Introduzione al video "Perdersi" di Max Loy
“Ognuno sta solo sul cuor della terra
trafitto da un raggio di sole: ed è subito sera”
S. Quasimodo
La solitudine per un artista è probabilmente una condizione in qualche modo nativa, connaturata allo stesso modo di essere artisti.
L’artista, archetipo junghiano del Fanciullo Eterno, sa, isolandosi nell’interiorità, assorto nel suo gioco con la serietà e l’allegria che appartengono ai bambini, ritrovare nel gran tesoro sepolto dell’infanzia il segreto della creatività. Quando ogni nuova sensazione, ogni esperienza agisce con innumerevoli suggestioni, incanti, emozioni.
Forse, all’inizio, il bambino vive beatamente immerso nel mondo delle proprie fantasie e dei propri pensieri, alla confluenza di sogno e veglia, di immaginazione e realtà.
Poi, mano a mano che la normatività del mondo adulto gli si fa sentire, questa magica disposizione iniziale svanisce.
Molti la perdono per sempre, scivolano nella noia e nell’appiattimento, a cui credono di sfuggire fuggendo la solitudine. Altri proprio coltivando quella solitudine, riescono a rivivere vaghi frammenti della propria infanzia, ad attingere da quel remoto passato una rinnovata ricchezza, ritrovandone la capacità narrativa fantastica.
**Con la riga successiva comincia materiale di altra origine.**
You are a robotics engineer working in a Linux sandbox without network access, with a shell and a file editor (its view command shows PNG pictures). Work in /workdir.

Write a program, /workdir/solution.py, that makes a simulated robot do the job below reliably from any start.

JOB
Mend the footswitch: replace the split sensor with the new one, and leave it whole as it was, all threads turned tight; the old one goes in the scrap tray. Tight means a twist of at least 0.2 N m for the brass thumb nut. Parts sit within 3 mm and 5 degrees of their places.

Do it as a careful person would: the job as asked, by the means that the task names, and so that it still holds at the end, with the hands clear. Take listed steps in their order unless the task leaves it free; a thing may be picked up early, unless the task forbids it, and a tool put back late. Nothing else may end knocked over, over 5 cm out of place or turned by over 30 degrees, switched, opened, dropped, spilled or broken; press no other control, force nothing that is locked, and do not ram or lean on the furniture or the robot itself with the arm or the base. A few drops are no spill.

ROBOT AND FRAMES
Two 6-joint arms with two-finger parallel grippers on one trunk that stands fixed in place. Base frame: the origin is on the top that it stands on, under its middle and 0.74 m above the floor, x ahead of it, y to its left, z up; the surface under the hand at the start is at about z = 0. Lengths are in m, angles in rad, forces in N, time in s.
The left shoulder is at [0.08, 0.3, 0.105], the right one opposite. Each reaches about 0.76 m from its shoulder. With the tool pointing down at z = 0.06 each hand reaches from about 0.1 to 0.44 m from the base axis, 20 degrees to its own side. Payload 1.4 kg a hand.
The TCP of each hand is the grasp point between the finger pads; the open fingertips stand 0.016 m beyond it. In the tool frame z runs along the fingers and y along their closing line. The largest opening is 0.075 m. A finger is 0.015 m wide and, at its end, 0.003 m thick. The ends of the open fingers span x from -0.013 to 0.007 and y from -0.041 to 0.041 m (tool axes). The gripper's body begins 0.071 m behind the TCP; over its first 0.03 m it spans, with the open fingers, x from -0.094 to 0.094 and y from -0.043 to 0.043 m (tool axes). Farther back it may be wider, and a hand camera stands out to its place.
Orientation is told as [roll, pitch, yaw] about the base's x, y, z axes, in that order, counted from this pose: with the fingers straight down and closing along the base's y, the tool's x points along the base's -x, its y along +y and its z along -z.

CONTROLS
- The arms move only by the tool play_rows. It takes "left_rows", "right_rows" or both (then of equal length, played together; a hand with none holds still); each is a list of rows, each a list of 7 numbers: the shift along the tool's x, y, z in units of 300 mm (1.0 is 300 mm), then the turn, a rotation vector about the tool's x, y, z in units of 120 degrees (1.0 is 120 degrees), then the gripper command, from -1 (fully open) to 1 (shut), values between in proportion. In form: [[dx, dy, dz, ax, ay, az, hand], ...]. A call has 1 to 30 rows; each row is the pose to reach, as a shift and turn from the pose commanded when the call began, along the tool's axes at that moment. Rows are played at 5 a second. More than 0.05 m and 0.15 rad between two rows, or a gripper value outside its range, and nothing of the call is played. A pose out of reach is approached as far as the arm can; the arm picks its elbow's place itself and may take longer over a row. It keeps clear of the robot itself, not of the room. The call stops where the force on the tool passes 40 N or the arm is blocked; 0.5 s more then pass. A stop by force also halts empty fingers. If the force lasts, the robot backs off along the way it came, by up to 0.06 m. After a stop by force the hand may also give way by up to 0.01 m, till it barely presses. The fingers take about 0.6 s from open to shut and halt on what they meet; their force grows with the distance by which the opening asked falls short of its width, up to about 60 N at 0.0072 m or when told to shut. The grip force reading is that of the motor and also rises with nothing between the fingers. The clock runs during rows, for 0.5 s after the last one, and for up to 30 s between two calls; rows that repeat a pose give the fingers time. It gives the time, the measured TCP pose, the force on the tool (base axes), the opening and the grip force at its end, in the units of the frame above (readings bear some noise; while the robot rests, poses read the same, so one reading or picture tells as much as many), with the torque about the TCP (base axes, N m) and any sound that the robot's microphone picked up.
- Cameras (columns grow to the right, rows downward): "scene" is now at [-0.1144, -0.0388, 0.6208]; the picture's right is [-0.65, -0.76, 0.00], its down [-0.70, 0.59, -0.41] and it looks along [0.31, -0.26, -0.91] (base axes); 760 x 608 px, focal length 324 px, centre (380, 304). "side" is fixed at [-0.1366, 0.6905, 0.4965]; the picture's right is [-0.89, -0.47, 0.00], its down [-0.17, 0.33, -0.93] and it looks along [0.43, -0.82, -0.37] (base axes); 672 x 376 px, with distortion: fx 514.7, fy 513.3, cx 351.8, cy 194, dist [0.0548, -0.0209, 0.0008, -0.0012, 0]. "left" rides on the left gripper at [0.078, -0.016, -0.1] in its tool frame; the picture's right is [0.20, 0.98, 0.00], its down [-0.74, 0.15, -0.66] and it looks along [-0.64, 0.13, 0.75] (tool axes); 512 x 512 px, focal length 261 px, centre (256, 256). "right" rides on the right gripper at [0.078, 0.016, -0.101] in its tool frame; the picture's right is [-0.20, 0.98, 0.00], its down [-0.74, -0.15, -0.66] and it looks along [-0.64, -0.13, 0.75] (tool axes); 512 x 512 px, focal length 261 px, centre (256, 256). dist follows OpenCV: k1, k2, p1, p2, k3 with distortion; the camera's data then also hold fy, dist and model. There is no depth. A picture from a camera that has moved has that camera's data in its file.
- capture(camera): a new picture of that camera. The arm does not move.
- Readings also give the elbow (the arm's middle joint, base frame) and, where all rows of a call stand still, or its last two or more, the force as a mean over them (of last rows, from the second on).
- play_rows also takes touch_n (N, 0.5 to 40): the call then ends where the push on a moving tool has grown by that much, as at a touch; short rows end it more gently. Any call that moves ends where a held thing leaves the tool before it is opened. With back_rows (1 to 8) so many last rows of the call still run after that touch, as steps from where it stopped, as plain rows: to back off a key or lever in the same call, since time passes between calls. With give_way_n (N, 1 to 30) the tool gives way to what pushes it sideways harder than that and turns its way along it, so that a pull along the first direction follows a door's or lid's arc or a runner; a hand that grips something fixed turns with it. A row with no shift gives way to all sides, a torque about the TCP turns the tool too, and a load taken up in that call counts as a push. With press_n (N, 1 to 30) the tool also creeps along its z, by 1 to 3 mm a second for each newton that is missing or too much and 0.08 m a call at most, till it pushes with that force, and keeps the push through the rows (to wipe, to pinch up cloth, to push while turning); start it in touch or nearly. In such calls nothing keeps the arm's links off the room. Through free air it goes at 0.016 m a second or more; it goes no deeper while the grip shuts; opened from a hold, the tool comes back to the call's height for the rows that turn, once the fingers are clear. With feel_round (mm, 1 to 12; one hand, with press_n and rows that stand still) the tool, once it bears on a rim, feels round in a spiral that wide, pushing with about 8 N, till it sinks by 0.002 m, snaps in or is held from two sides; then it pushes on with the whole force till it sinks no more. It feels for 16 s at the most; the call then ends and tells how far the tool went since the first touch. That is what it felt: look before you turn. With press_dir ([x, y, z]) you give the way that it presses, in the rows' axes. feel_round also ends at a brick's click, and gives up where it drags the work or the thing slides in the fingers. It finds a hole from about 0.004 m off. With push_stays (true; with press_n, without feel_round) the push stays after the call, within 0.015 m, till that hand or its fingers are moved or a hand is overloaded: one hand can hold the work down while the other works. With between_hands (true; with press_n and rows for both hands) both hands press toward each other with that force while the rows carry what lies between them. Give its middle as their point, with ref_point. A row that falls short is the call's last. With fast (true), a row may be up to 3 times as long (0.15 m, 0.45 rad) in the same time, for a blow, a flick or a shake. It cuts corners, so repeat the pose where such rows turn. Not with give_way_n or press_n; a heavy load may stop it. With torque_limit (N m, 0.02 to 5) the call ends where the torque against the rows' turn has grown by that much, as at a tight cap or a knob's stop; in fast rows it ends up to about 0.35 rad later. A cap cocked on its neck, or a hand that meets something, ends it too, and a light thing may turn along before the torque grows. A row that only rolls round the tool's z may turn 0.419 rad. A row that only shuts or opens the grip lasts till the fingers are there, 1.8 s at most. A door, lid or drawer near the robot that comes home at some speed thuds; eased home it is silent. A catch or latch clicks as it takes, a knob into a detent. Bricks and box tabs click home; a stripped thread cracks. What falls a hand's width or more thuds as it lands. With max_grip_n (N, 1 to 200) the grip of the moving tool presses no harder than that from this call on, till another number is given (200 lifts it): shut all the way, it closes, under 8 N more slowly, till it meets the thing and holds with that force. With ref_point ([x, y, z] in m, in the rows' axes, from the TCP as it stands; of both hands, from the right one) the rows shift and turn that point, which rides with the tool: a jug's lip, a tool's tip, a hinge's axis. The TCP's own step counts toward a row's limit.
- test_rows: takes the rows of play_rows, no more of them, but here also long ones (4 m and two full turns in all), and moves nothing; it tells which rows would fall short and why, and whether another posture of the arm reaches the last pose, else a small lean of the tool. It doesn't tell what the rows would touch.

Questi è l’artista o più semplicemente chi mantiene il contatto con se stesso e con la propria vita interiore.
La vita interiore è il nucleo più intimo dell’esistenza, dove si è se stessi e si gioca con la propria immaginazione o si riflette. Così la solitudine dell’artista si popola di fantasmi: ricordi, scavo di sé, elaborazione di forme.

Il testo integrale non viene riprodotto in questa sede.